|
It's early yet, but I think we have a winner. This is the worst movie I have seen in the theater so far, and I can't imagine that I will actively seek out anything worse, so I think it will remain the worst. That is an achievement, coming so early in the year. I just needed to see something bad that I could laugh at, and I got what I wanted.
I wonder at the futility of attempting a plot synopsis. I was confused as to what was actually going on anywhere in the film, except immediate things like "Oh no, there's another zombie!" "Hey, this door won't open!" "The room is filling with water!" Wouldn't you know it, but those parts of the dialog were right on the money. Any time the characters said something like that, it was true. As to the over-arching plot, I can only guess. Apparently, the Umbrella Corporation has been testing a virus that turns people into zombies deep in their underground laboratory system known as "The Hive." Things go wrong—you're never sure exactly how or why—and the Red Queen (she's the computer with an imagination and sense of humor that runs the entire thingamabob... I lost my train of thought. The movie's plot makes me lose track of the clauses in my sentences. I think I need a closing parenthesis here...) Anyway, a crack team of some kind are sent in to The Hive to... I guess to find out what happened, although that should be pretty apparent. What good is a supercomputer with a cool name if it can't tell you what happened? They take Milla Jovovich, who wears a really sexy dress and yells a lot and has amnesia because of some nerve gas that she was given by... I don't know who did it or why. Anyway, they go down into The Hive, and all of the former workers are zombies now. The characters have never seen a zombie movie before (doesn't Night of the Living Dead exist in their world?), so it takes them a while to figure out how to deal with them. I would say that chaos ensues, but it started the minute the opening credits started to roll, so "ensuing" is not very helpful. Chaos reigns.

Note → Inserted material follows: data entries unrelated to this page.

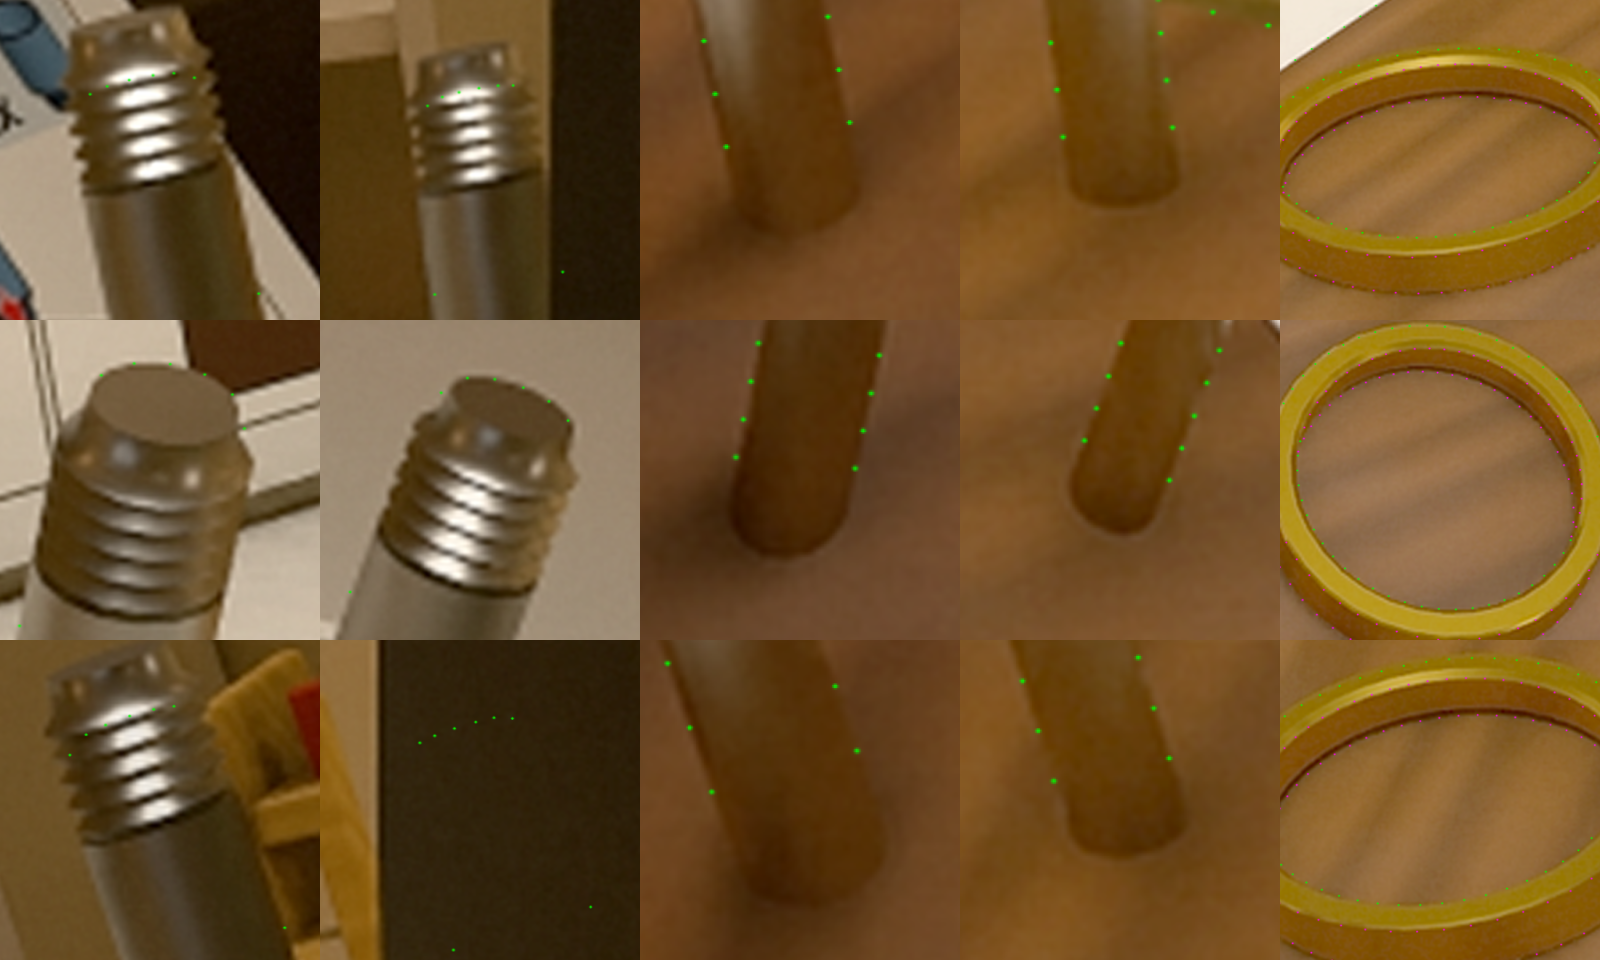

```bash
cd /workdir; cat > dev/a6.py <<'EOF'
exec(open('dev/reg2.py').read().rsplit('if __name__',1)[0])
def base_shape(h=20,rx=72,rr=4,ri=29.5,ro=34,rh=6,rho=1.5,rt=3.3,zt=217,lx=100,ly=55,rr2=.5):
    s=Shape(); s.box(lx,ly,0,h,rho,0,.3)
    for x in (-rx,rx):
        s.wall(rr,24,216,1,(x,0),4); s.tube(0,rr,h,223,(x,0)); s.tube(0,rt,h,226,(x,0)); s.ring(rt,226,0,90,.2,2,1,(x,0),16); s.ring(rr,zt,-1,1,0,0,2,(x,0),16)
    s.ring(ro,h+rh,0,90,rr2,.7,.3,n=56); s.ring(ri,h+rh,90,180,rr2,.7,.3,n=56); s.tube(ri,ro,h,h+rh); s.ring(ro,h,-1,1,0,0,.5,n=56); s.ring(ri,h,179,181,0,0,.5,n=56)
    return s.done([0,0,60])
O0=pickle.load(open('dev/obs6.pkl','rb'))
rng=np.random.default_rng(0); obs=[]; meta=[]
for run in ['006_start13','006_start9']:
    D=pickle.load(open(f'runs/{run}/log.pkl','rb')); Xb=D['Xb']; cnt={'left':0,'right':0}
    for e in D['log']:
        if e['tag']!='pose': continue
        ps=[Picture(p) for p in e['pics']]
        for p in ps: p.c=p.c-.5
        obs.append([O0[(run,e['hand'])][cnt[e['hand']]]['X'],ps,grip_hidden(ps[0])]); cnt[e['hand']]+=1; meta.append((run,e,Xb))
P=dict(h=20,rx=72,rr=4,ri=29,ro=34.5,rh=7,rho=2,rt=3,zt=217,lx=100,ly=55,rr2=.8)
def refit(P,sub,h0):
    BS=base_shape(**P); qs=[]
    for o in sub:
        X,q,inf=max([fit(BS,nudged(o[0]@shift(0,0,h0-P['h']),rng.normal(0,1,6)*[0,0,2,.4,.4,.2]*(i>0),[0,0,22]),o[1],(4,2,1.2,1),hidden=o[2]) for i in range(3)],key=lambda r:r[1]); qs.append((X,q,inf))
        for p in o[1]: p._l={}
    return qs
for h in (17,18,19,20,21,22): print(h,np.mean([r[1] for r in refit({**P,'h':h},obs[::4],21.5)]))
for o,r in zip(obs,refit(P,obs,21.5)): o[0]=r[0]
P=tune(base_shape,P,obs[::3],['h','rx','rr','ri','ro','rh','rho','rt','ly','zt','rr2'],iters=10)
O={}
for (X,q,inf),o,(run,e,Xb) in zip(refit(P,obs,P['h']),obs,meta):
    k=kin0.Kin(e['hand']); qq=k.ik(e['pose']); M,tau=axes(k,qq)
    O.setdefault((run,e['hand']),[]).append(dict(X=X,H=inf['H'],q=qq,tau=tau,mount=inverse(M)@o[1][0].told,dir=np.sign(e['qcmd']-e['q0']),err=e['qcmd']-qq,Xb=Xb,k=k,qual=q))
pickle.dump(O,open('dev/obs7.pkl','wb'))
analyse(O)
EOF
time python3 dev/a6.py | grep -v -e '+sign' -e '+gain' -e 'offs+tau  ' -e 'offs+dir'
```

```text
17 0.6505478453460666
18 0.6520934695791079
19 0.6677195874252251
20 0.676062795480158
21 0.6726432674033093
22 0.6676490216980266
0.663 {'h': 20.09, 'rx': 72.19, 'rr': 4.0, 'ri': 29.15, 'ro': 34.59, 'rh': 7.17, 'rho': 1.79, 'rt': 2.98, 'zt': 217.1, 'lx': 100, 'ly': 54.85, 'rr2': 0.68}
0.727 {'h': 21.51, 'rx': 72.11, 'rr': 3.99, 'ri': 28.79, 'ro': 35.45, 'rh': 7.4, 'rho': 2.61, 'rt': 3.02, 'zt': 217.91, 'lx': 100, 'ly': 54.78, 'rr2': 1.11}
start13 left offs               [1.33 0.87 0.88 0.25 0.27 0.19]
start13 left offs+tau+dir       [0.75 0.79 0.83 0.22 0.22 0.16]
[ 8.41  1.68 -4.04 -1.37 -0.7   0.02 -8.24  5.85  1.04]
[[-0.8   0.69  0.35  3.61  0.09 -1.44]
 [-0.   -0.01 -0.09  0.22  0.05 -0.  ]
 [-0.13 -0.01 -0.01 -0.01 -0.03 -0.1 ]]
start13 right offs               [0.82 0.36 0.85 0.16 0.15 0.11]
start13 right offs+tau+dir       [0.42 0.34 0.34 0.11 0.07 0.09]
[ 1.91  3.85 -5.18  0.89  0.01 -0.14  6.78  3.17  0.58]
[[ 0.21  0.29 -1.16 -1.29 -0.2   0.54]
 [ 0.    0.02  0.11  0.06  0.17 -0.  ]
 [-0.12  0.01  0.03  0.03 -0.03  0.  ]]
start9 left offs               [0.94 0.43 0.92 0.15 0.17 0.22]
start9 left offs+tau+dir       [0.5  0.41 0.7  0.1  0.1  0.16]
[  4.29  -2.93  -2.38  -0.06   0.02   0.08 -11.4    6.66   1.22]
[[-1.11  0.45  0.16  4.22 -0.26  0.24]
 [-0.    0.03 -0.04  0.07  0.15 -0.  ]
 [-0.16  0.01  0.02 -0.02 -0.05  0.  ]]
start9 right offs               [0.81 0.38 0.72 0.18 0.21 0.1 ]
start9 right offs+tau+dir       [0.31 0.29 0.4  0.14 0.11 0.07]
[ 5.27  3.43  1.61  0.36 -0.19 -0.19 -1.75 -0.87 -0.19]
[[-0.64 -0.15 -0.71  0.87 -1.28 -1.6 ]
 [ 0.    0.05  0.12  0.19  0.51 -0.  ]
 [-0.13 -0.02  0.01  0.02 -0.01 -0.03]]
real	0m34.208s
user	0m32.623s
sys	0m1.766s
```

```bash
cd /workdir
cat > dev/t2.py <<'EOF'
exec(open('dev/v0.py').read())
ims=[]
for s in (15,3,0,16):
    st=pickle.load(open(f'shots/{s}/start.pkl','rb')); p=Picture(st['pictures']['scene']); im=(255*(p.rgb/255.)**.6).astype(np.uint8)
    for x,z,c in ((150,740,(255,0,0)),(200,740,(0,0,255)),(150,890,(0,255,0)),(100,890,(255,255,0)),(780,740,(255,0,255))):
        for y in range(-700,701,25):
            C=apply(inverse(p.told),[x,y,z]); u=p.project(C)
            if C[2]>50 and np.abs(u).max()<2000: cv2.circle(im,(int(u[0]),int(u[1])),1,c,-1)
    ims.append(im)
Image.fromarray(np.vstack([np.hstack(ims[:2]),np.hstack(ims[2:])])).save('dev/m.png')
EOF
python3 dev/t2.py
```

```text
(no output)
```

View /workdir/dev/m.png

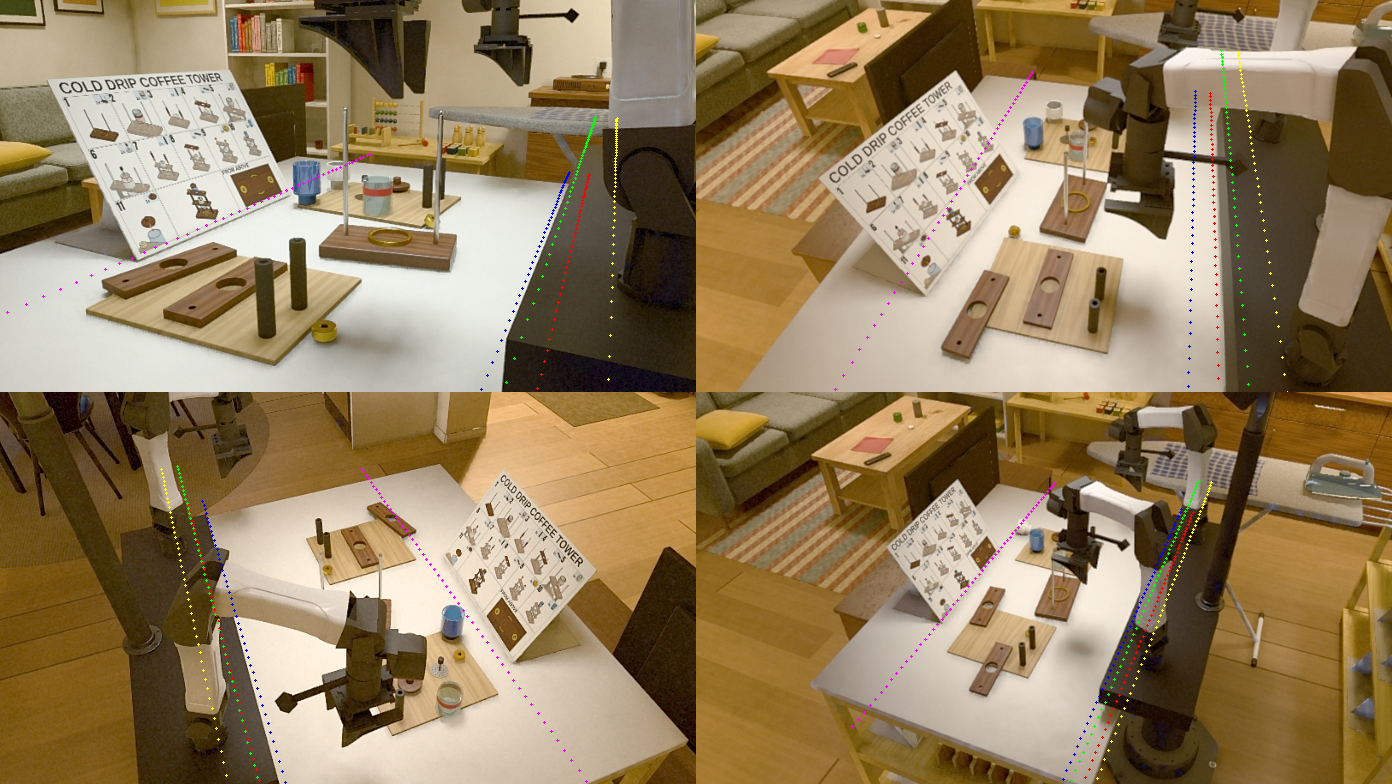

I hate this kind of horror film. I hesitate to call it horror, because there's no suspense involved. They telegraph the "scary" parts about thirty seconds early by using this annoying, slowly growing blast of music, then whatever it is pops up and there's a crashing sound (this might be the loudest movie I have ever seen). Last time I checked, if someone taps you on the shoulder, there is no crashing sound or music. Oh, but that's to tell the audience that we should be frightened—here! Be Frightened! And it does make you jump, but it's not really fair. If Mother Theresa knocked on a window behind you, you would jump. The "shocks" in this film are the equivalent of someone following you around with a balloon and a stickpin, threatening to pop it. You know it's coming, but of course you'll jump when it happens. So the characters stand around, or run, and the zombies crash into doors and scare them, and there are these terribly bad computer-generated monsters who look like proto-Gumby... ahh, you get the point.
It's sad that the best part of the movie was stolen blatantly from a far better suspense film. There's a scene where a bunch of the crack team of soldiers are in a hallway. This cool blue laser thingy comes flying through, cuts one of them into ribbons, then comes back at another level, then changes direction. One guy survives, the guy who had been serving as the narrator (any time a character seemed to know too much about what was going on, they would buy the farm in the next room). Then a grid of lasers cuts him into julienne carrots. This scene was stolen from 1998's Cube, a far better film with a tenth of the budget of this. But of course this movie will make a lot of money, and of course there will be a sequel. I think I'll skip that one. (In case you are wondering, I gave it a half goat for a couple of great scenes involving Milla Jovovich that had little to do with zombies and a lot to do with my inner 13-year-old boy.)